Orange ne fera pas affaire avec le chinois Huawei pour développer la 5G en France. Le groupe l'a annoncé, ce vendredi dans un communiqué. "Nokia et Ericsson, partenaires industriels de longue date du groupe Orange, fourniront un ensemble de produits et services permettant le déploiement du réseau 5G sur l’ensemble du territoire", affirme le groupe de télécoms qui précise que l’accord "inclut les antennes ainsi que des services professionnels associés".

Le choix des deux Européens, s'il s'inscrit donc dans la prolongation d'un partenariat, est aussi la conséquence d'une controverse mondiale autour du Chinois Huawei, accusé par les Etats-Unis d'espionnage. Si Orange n'a pas évoqué le sort de cet équipementier dans son communiqué, il semble que les pressions exercées depuis plusieurs mois ont eu raison du numéro 1 mondial dans l'appel d'offres.

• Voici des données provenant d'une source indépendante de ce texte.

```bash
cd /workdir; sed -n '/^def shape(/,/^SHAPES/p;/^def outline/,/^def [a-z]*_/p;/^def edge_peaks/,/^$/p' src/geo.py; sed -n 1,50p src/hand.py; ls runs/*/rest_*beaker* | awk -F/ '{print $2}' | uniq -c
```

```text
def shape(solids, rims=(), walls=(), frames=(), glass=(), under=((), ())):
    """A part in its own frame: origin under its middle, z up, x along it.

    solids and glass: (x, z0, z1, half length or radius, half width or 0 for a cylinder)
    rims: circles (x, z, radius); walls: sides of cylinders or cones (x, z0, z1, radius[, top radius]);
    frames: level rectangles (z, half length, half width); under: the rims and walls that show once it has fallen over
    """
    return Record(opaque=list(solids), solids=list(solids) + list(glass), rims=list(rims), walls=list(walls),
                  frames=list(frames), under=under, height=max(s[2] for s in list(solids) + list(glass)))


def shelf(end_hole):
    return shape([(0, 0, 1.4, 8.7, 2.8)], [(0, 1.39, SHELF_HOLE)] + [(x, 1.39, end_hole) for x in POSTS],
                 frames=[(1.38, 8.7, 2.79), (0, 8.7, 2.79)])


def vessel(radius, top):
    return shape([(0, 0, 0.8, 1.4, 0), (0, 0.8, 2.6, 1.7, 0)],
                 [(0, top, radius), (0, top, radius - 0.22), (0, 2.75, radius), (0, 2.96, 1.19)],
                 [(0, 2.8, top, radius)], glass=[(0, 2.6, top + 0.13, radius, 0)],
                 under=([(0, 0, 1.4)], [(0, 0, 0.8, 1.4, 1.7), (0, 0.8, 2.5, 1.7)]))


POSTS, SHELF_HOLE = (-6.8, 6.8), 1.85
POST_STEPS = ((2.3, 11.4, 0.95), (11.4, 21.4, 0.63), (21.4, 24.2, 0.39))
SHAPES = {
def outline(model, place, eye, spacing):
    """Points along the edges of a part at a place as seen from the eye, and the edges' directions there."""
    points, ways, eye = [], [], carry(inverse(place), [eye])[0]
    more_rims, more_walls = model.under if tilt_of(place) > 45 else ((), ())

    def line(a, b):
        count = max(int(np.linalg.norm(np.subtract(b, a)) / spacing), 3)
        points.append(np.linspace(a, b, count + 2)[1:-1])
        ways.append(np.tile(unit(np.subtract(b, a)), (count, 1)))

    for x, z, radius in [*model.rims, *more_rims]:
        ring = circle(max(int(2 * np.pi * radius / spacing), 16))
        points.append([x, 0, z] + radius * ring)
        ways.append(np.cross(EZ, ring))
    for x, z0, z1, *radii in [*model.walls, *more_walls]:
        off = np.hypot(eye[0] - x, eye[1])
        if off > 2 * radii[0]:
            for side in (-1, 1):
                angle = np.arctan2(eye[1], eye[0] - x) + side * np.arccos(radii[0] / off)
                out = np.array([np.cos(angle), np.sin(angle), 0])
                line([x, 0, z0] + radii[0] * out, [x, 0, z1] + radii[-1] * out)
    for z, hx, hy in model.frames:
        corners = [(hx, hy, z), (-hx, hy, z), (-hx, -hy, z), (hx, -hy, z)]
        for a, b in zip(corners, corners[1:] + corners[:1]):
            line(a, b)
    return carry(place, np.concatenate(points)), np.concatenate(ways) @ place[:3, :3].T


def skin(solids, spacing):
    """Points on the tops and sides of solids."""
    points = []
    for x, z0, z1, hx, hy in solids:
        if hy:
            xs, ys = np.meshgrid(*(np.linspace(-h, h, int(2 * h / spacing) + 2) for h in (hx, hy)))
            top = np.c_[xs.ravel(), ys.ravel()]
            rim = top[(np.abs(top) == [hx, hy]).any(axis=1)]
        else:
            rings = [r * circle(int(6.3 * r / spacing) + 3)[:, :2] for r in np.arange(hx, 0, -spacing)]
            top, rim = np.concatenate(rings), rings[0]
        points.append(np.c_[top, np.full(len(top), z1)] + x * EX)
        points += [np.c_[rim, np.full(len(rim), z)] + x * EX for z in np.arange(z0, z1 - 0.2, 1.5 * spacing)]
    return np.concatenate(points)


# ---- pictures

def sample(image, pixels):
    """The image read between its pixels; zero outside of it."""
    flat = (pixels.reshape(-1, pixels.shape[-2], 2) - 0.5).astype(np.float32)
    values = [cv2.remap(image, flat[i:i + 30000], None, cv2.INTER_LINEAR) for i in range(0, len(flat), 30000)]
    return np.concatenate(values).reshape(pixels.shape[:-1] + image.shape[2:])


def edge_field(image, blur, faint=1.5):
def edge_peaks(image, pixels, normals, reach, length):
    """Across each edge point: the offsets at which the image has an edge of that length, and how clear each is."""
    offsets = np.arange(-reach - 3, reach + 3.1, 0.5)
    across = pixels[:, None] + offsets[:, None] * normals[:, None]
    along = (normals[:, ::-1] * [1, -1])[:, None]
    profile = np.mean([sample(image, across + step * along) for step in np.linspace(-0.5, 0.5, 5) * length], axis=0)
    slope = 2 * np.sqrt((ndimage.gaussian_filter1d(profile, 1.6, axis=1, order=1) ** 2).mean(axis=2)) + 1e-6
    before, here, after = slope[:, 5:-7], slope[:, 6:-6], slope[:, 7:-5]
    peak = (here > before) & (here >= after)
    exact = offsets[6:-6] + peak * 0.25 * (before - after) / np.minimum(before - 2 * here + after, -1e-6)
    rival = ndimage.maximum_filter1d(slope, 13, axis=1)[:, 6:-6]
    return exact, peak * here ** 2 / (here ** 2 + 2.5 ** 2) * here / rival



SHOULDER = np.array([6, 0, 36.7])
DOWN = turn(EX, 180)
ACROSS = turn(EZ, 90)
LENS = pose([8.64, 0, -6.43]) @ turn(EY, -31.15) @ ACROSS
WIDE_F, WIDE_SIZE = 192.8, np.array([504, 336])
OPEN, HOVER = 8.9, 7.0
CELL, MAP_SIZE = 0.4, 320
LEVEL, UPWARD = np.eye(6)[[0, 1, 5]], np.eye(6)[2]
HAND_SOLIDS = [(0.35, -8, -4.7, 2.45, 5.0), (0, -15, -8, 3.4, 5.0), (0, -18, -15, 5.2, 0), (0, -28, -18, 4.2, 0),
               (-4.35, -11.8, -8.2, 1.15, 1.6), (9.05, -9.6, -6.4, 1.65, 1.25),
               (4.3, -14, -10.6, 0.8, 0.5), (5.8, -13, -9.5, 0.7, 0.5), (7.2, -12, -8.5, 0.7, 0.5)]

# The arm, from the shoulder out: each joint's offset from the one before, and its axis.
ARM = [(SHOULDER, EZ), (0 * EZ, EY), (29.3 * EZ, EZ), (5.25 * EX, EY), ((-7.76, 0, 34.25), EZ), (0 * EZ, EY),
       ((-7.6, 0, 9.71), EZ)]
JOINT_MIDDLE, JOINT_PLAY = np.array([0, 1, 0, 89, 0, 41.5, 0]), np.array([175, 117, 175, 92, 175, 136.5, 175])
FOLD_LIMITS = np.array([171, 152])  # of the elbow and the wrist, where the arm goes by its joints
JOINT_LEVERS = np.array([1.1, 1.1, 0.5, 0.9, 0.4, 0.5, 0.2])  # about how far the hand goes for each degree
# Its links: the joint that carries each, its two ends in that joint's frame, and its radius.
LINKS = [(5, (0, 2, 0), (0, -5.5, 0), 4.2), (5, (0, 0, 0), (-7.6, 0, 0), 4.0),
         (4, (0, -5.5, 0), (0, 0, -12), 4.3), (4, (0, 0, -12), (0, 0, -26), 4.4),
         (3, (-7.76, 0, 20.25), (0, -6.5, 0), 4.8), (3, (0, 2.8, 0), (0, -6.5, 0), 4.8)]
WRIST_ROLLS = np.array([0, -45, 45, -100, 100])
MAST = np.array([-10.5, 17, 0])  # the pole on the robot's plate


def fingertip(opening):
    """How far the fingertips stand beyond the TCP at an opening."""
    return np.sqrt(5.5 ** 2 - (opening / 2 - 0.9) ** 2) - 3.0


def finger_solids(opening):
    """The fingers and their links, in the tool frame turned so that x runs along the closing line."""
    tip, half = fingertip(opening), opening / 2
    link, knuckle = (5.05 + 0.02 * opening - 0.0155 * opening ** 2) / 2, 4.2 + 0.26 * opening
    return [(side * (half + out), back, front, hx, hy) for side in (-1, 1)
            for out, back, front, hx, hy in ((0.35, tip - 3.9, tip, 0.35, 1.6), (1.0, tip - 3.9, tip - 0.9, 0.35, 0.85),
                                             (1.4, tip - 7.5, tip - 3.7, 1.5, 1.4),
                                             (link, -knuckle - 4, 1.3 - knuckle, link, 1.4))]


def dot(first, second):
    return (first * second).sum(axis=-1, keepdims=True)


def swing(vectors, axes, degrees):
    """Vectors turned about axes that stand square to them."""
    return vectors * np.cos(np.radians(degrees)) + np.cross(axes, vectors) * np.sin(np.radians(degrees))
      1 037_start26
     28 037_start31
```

Les recommandations européennes

Le PDG Stéphane Richard avait pourtant régulièrement mis en garde, notamment sur le plateau de BFM Business, sur l'exclusion de Huawei des appels d'offres dans la 5G. "Si Huawei doit disparaître complètement du circuit, cela posera de vrais problèmes : des retards importants qui ne toucheront que l’Europe, des surcoûts" expliquait-il en mai dernier.

Le gouvernement français avait d'ailleurs choisi de ne pas interdire Huawei et l'Europe a pris le même chemin, en ouvrant la porte à ce concurrent controversé. "Il ne s'agit pas d'être discriminant, il s'agit tout simplement de fixer des règles" expliquait en début de semaine le commissaire européen Thierry Breton devant les eurodéputés. "Elles seront strictes, elles seront exigeantes et évidemment on accueillera en Europe tous les opérateurs qui voudront bien les appliquer."

Bannir l'opérateur gênant

En pratique, il était tout de même vivement conseillé de choisir les deux Européens. Une façon de bannir l'opérateur gênant s'en redouter les foudres de la diplomatie chinoise.

Le Finlandais Nokia fournira les "antennes et services progressionnels associés" pour les régions Ouest et Sud-Est, où il est déjà présent en tant que fournisseur des réseaux 2G, 3G et 4G, tandis que le Suédois Ericsson équipera les réseaux de l'Ile-de-France, du Nord-Est et du Sud-Ouest où il est également présent.

Le contrat concerne les cinq prochaines années et "le déploiement commence immédiatement (...) afin que le réseau 5G d'Orange France soit prêt pour lancer les services 5G quand les fréquences seront disponibles courant 2020", a précisé Ericsson dans un communiqué.